From dirty energy to a climate friendly economy?

From dirty energy to a climate friendly economy?

Wednesday, February 11, 2009 – 12:20

There is much focus on the debates about South Africa’s plans to deal with the climate change. Government’s plan to reduce greenhouse gas emissions by 2030 has also been seen as commendable, as it would be an incredible achievement for South Africa, the biggest greenhouse gas emitter on the African continent, with 73 percent of African emissions. Victor Munnik and David Hallowes look at some of the issues in the debate.

"South Africans have been asked to participate in debates about the country’s plans to deal with climate change. Victor Munnik and David Hallowes look at some of the issues in the debate."

The world has already overshot the safe target for the concentration of greenhouse gases in the atmosphere according to US climate scientist James Hansen. The latest news confirms the warning. Arctic sea ice is melting much faster than expected and methane, a potent greenhouse gas, is now bubbling up through the sea north of Russia as the permafrost melts and releases trapped gasses. Scientists have long warned that such developments could "flip" the earth into much faster, catastrophic climate change.

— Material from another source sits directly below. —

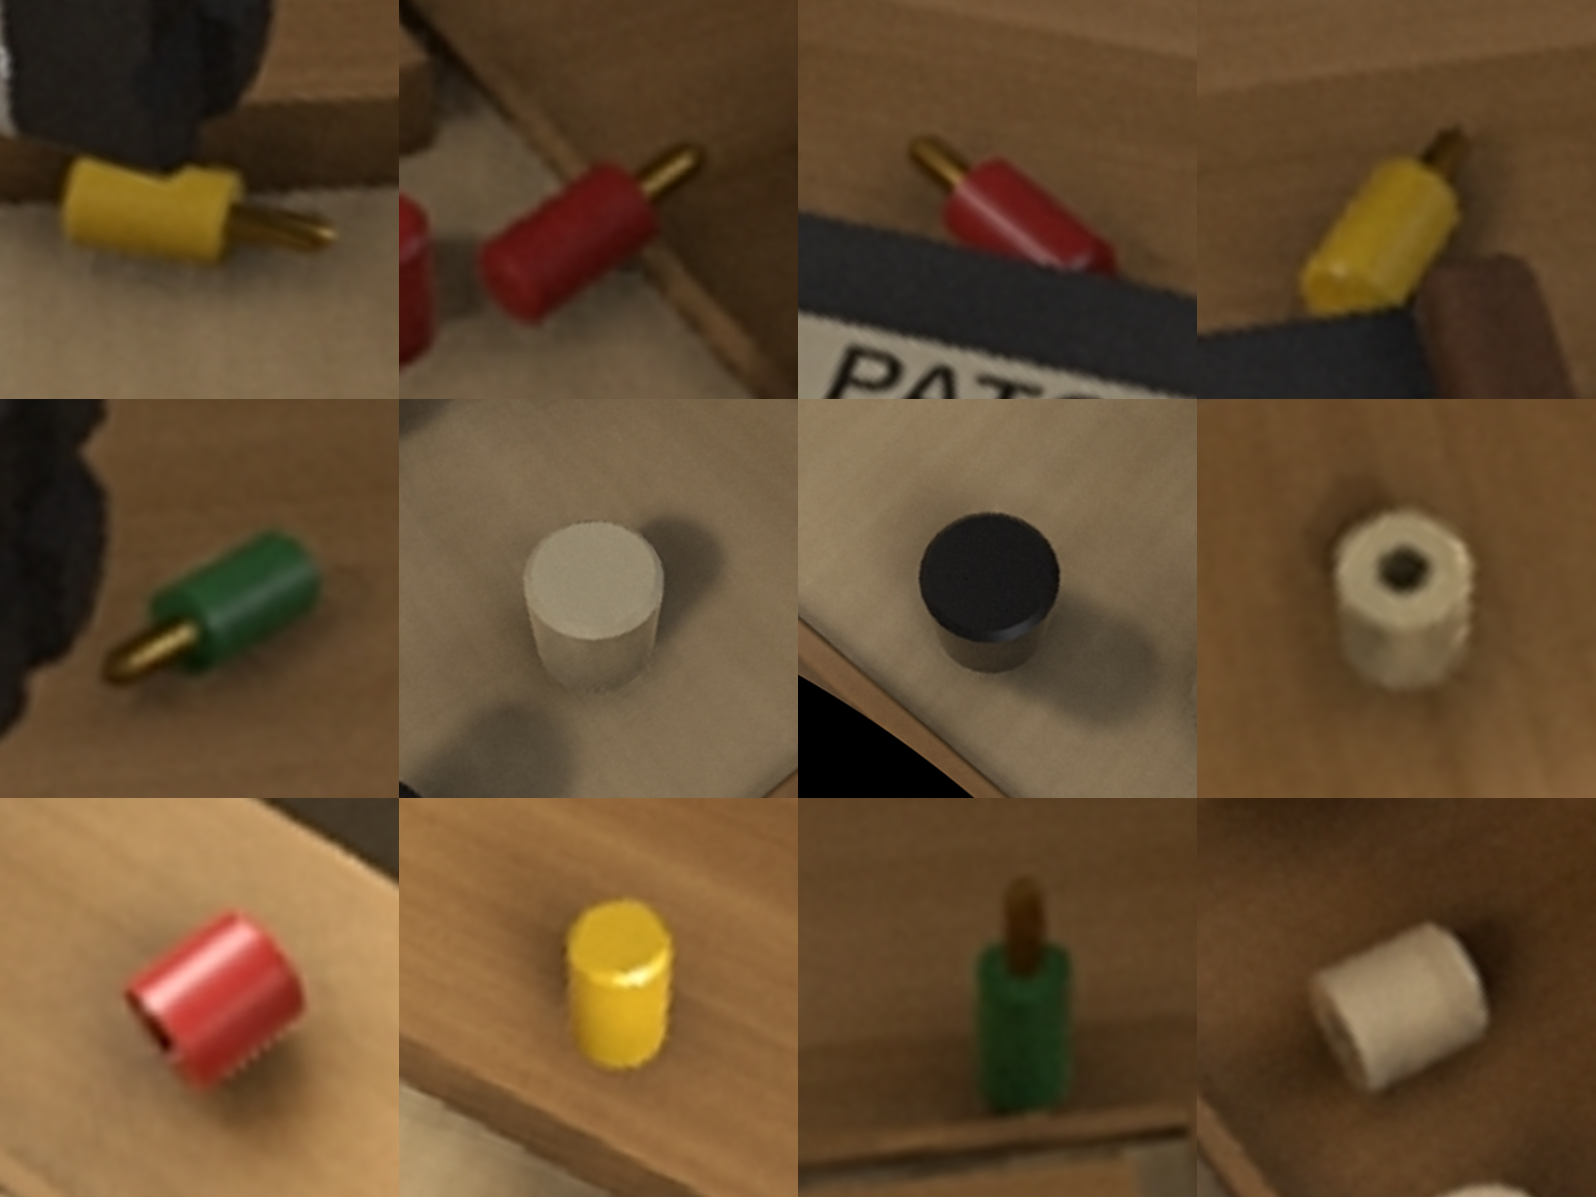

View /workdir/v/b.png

In these circumstances, it is tempting to rejoice in the news that the South African cabinet has decided to take climate change seriously. In July, cabinet adopted a vision that by 2030 the country would start reducing its greenhouse gas emissions in absolute terms. If the vision holds true, the economy will be transformed from the second most energy intensive economy in the world (after Venezuela), to a climate-friendly one. This would be an incredible achievement for South Africa, the biggest greenhouse gas emitter on the African continent, with 73% of African emissions. However, South Africa is already engaged in doubling its electricity generation capacity from coal fired power stations by 2025. So how does cabinet plan to square the circle?

The Long Term Mitigation Scenarios (LTMS) document was accepted by cabinet as part of South Africa’s policy framework for dealing with climate change. This very interesting document, developed by a select group of experts, sets out scenarios for dealing with climate change. Two scenarios set the boundaries for planners. If we follow "business as usual" – our current development path – greenhouse gas (GHG) emissions will quadruple by 2050, placing South Africa among the climate criminals. If we follow the "required by science" path, we must reduce emissions by 40% to make a credible contribution to keeping global warming below 2 degrees. 2 degrees is the target now accepted by the international community although Hansen and others have warned that 1 degree is already dangerous.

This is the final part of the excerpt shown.